Moi — Qu’est-ce que tu fais là ?

— Eh ?!

J’interpelai Yamamura, cachée derrière.

Moi — Tu me suis depuis environ dix minutes. Tu étais cachée derrière un arbre de l’autre côté du sentier tout à l’heure.

Il y avait beaucoup d’arbres épais alors se cacher était facile, mais c’était tout de même une prouesse pour que Ryuuen et Katsuragi ne la remarquent pas.

Yamamura — Non, tu te trompes…

Elle tenta de nier, mais abandonna très vite, car je l’avais percée à jour.

Yamamura — Co…Comment tu le sais ?

Moi — Comment ?

Mon ancien moi aurait pu l’ignorer, mais nous avions fait connaissance lors du voyage scolaire. C’est comme observer une image A et un jour la regarder d’une autre manière pour y voir une image B. Le cerveau va alors la considérer comme B même si elle est similaire à l’image A. Avant, c’était une simple élève dans la masse de la classe A. Maintenant, c’est Yamamura Miki pour moi.

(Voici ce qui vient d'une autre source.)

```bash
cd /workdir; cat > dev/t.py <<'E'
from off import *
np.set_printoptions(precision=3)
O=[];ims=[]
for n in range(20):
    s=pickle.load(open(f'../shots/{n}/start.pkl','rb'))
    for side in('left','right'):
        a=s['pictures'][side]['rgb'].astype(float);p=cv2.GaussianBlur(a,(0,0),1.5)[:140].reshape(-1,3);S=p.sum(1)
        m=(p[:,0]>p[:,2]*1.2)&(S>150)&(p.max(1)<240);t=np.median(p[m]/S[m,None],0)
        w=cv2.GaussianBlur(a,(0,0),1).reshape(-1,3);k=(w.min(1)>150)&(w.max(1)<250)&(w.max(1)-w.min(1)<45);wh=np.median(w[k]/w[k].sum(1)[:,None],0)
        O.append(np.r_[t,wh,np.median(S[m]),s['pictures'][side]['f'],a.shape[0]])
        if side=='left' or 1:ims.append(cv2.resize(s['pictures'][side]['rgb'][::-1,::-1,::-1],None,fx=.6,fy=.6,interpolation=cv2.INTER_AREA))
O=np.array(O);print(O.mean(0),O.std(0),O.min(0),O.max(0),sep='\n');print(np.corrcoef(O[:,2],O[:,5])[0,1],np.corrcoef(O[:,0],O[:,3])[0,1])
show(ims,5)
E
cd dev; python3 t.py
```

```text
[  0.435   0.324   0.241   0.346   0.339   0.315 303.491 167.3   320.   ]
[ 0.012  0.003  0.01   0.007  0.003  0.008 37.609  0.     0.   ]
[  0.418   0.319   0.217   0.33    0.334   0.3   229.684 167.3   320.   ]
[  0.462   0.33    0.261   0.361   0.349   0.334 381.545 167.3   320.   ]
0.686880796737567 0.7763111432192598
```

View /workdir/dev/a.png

Je savais qu’elle nous écoutait, mais j’attendais le moment opportun, car si je l’avais dénoncée à Ryuuen, cela aurait montré que j’étais dans son camp. Je m’en fichais un peu, mais je préférais quand même attendre.

Moi — Ça ira, Ryuuen et Katsuragi n’ont pas l’air de t’avoir remarquée.

Yamamura — Hm. J’avais l’impression que Ryuuen avait compris.

Et elle avait vu juste, car Ryuuen faisait exprès de se balader comme ça en attirant l’attention pour qu’elle tombe dans son piège.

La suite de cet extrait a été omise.